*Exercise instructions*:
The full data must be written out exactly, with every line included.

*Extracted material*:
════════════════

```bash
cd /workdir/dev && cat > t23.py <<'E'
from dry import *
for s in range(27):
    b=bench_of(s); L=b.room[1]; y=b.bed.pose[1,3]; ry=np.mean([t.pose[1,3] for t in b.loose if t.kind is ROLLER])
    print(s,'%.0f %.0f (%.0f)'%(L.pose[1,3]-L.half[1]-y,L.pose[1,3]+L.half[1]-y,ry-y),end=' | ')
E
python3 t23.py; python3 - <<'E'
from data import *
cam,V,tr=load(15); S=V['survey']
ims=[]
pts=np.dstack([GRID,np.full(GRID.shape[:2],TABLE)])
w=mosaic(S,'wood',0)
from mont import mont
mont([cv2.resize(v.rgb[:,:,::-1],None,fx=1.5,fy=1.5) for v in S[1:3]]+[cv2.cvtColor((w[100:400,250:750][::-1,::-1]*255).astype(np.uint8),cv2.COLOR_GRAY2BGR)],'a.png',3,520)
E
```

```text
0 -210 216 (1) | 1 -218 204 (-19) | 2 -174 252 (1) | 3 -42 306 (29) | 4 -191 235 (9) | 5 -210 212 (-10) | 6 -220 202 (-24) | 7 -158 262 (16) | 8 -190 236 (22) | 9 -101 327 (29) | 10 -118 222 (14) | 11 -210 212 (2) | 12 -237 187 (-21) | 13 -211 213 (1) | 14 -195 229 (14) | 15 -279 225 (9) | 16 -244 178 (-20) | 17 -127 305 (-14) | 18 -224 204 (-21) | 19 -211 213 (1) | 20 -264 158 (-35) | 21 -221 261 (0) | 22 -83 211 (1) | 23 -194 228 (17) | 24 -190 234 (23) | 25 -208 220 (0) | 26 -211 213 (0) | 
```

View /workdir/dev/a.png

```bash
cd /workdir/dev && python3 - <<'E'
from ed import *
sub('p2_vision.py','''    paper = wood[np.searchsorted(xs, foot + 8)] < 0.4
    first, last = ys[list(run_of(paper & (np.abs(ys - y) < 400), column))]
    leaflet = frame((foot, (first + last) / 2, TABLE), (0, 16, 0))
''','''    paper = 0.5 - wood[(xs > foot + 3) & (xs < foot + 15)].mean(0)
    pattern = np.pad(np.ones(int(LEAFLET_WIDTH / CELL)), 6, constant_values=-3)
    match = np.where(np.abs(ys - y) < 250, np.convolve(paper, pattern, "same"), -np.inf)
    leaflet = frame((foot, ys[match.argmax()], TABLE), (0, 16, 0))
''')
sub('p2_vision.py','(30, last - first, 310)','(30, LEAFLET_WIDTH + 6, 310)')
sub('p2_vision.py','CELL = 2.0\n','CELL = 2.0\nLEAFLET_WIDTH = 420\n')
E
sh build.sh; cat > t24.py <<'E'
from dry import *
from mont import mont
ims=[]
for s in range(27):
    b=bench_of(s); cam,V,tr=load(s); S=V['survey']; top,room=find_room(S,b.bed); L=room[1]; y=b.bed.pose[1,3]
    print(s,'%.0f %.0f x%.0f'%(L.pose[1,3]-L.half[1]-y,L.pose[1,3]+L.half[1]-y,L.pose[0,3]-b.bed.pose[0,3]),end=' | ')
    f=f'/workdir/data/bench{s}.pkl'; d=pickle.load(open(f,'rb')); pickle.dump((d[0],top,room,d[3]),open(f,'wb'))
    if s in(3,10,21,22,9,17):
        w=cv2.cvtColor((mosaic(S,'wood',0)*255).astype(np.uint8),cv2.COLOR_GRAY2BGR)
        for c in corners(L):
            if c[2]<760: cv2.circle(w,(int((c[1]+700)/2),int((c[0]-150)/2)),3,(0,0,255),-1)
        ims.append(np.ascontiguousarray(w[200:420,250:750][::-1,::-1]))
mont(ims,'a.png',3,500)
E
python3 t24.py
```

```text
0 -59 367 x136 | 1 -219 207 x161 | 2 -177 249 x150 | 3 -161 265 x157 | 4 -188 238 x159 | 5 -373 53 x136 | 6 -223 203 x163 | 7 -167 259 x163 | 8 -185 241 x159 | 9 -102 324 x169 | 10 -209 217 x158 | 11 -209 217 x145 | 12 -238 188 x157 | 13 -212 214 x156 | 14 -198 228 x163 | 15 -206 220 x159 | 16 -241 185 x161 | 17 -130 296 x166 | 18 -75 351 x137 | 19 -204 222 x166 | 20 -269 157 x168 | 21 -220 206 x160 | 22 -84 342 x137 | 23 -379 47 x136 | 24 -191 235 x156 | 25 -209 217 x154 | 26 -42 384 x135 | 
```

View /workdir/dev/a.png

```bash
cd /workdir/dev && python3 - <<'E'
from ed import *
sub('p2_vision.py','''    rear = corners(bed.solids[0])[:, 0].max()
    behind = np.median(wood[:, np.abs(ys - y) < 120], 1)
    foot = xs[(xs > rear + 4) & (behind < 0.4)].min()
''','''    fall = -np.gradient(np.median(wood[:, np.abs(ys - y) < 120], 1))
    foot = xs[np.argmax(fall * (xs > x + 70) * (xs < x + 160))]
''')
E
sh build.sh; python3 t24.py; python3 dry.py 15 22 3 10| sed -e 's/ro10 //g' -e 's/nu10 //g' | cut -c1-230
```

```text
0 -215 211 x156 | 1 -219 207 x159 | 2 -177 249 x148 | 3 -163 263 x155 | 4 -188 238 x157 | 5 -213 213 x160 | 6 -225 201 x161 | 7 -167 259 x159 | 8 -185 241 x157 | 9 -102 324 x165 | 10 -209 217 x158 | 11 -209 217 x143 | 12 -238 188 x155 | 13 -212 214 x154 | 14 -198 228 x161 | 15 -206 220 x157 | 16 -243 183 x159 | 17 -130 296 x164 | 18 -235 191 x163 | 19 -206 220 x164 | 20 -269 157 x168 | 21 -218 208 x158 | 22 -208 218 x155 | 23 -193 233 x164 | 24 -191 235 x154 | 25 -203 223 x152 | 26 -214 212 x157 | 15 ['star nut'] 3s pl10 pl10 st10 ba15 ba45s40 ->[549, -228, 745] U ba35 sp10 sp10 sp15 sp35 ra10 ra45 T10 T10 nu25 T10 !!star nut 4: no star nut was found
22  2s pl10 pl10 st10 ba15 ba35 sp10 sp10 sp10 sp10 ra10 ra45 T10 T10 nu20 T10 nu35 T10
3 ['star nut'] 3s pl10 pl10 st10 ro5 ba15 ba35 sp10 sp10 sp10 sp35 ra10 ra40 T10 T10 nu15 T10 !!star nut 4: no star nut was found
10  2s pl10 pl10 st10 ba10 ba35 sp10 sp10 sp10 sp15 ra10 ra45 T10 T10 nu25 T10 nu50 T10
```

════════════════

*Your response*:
```bash
cd /workdir/dev && cat > t23.py <<'E'
from dry import *
for s in range(27):
    b=bench_of(s); L=b.room[1]; y=b.bed.pose[1,3]; ry=np.mean([t.pose[1,3] for t in b.loose if t.kind is ROLLER])
    print(s,'%.0f %.0f (%.0f)'%(L.pose[1,3]-L.half[1]-y,L.pose[1,3]+L.half[1]-y,ry-y),end=' | ')
E
python3 t23.py; python3 - <<'E'
from data import *
cam,V,tr=load(15); S=V['survey']
ims=[]
pts=np.dstack([GRID,np.full(GRID.shape[:2],TABLE)])
w=mosaic(S,'wood',0)
from mont import mont
mont([cv2.resize(v.rgb[:,:,::-1],None,fx=1.5,fy=1.5) for v in S[1:3]]+[cv2.cvtColor((w[100:400,250:750][::-1,::-1]*255).astype(np.uint8),cv2.COLOR_GRAY2BGR)],'a.png',3,520)
E
```

```text
0 -210 216 (1) | 1 -218 204 (-19) | 2 -174 252 (1) | 3 -42 306 (29) | 4 -191 235 (9) | 5 -210 212 (-10) | 6 -220 202 (-24) | 7 -158 262 (16) | 8 -190 236 (22) | 9 -101 327 (29) | 10 -118 222 (14) | 11 -210 212 (2) | 12 -237 187 (-21) | 13 -211 213 (1) | 14 -195 229 (14) | 15 -279 225 (9) | 16 -244 178 (-20) | 17 -127 305 (-14) | 18 -224 204 (-21) | 19 -211 213 (1) | 20 -264 158 (-35) | 21 -221 261 (0) | 22 -83 211 (1) | 23 -194 228 (17) | 24 -190 234 (23) | 25 -208 220 (0) | 26 -211 213 (0) | 
```

View /workdir/dev/a.png

```bash
cd /workdir/dev && python3 - <<'E'
from ed import *
sub('p2_vision.py','''    paper = wood[np.searchsorted(xs, foot + 8)] < 0.4
    first, last = ys[list(run_of(paper & (np.abs(ys - y) < 400), column))]
    leaflet = frame((foot, (first + last) / 2, TABLE), (0, 16, 0))
''','''    paper = 0.5 - wood[(xs > foot + 3) & (xs < foot + 15)].mean(0)
    pattern = np.pad(np.ones(int(LEAFLET_WIDTH / CELL)), 6, constant_values=-3)
    match = np.where(np.abs(ys - y) < 250, np.convolve(paper, pattern, "same"), -np.inf)
    leaflet = frame((foot, ys[match.argmax()], TABLE), (0, 16, 0))
''')
sub('p2_vision.py','(30, last - first, 310)','(30, LEAFLET_WIDTH + 6, 310)')
sub('p2_vision.py','CELL = 2.0\n','CELL = 2.0\nLEAFLET_WIDTH = 420\n')
E
sh build.sh; cat > t24.py <<'E'
from dry import *
from mont import mont
ims=[]
for s in range(27):
    b=bench_of(s); cam,V,tr=load(s); S=V['survey']; top,room=find_room(S,b.bed); L=room[1]; y=b.bed.pose[1,3]
    print(s,'%.0f %.0f x%.0f'%(L.pose[1,3]-L.half[1]-y,L.pose[1,3]+L.half[1]-y,L.pose[0,3]-b.bed.pose[0,3]),end=' | ')
    f=f'/workdir/data/bench{s}.pkl'; d=pickle.load(open(f,'rb')); pickle.dump((d[0],top,room,d[3]),open(f,'wb'))
    if s in(3,10,21,22,9,17):
        w=cv2.cvtColor((mosaic(S,'wood',0)*255).astype(np.uint8),cv2.COLOR_GRAY2BGR)
        for c in corners(L):
            if c[2]<760: cv2.circle(w,(int((c[1]+700)/2),int((c[0]-150)/2)),3,(0,0,255),-1)
        ims.append(np.ascontiguousarray(w[200:420,250:750][::-1,::-1]))
mont(ims,'a.png',3,500)
E
python3 t24.py
```

```text
0 -59 367 x136 | 1 -219 207 x161 | 2 -177 249 x150 | 3 -161 265 x157 | 4 -188 238 x159 | 5 -373 53 x136 | 6 -223 203 x163 | 7 -167 259 x163 | 8 -185 241 x159 | 9 -102 324 x169 | 10 -209 217 x158 | 11 -209 217 x145 | 12 -238 188 x157 | 13 -212 214 x156 | 14 -198 228 x163 | 15 -206 220 x159 | 16 -241 185 x161 | 17 -130 296 x166 | 18 -75 351 x137 | 19 -204 222 x166 | 20 -269 157 x168 | 21 -220 206 x160 | 22 -84 342 x137 | 23 -379 47 x136 | 24 -191 235 x156 | 25 -209 217 x154 | 26 -42 384 x135 | 
```

View /workdir/dev/a.png

```bash
cd /workdir/dev && python3 - <<'E'
from ed import *
sub('p2_vision.py','''    rear = corners(bed.solids[0])[:, 0].max()
    behind = np.median(wood[:, np.abs(ys - y) < 120], 1)
    foot = xs[(xs > rear + 4) & (behind < 0.4)].min()
''','''    fall = -np.gradient(np.median(wood[:, np.abs(ys - y) < 120], 1))
    foot = xs[np.argmax(fall * (xs > x + 70) * (xs < x + 160))]
''')
E
sh build.sh; python3 t24.py; python3 dry.py 15 22 3 10| sed -e 's/ro10 //g' -e 's/nu10 //g' | cut -c1-230
```

```text
0 -215 211 x156 | 1 -219 207 x159 | 2 -177 249 x148 | 3 -163 263 x155 | 4 -188 238 x157 | 5 -213 213 x160 | 6 -225 201 x161 | 7 -167 259 x159 | 8 -185 241 x157 | 9 -102 324 x165 | 10 -209 217 x158 | 11 -209 217 x143 | 12 -238 188 x155 | 13 -212 214 x154 | 14 -198 228 x161 | 15 -206 220 x157 | 16 -243 183 x159 | 17 -130 296 x164 | 18 -235 191 x163 | 19 -206 220 x164 | 20 -269 157 x168 | 21 -218 208 x158 | 22 -208 218 x155 | 23 -193 233 x164 | 24 -191 235 x154 | 25 -203 223 x152 | 26 -214 212 x157 | 15 ['star nut'] 3s pl10 pl10 st10 ba15 ba45s40 ->[549, -228, 745] U ba35 sp10 sp10 sp15 sp35 ra10 ra45 T10 T10 nu25 T10 !!star nut 4: no star nut was found
22  2s pl10 pl10 st10 ba15 ba35 sp10 sp10 sp10 sp10 ra10 ra45 T10 T10 nu20 T10 nu35 T10
3 ['star nut'] 3s pl10 pl10 st10 ro5 ba15 ba35 sp10 sp10 sp10 sp35 ra10 ra40 T10 T10 nu15 T10 !!star nut 4: no star nut was found
10  2s pl10 pl10 st10 ba10 ba35 sp10 sp10 sp10 sp15 ra10 ra45 T10 T10 nu25 T10 nu50 T10
```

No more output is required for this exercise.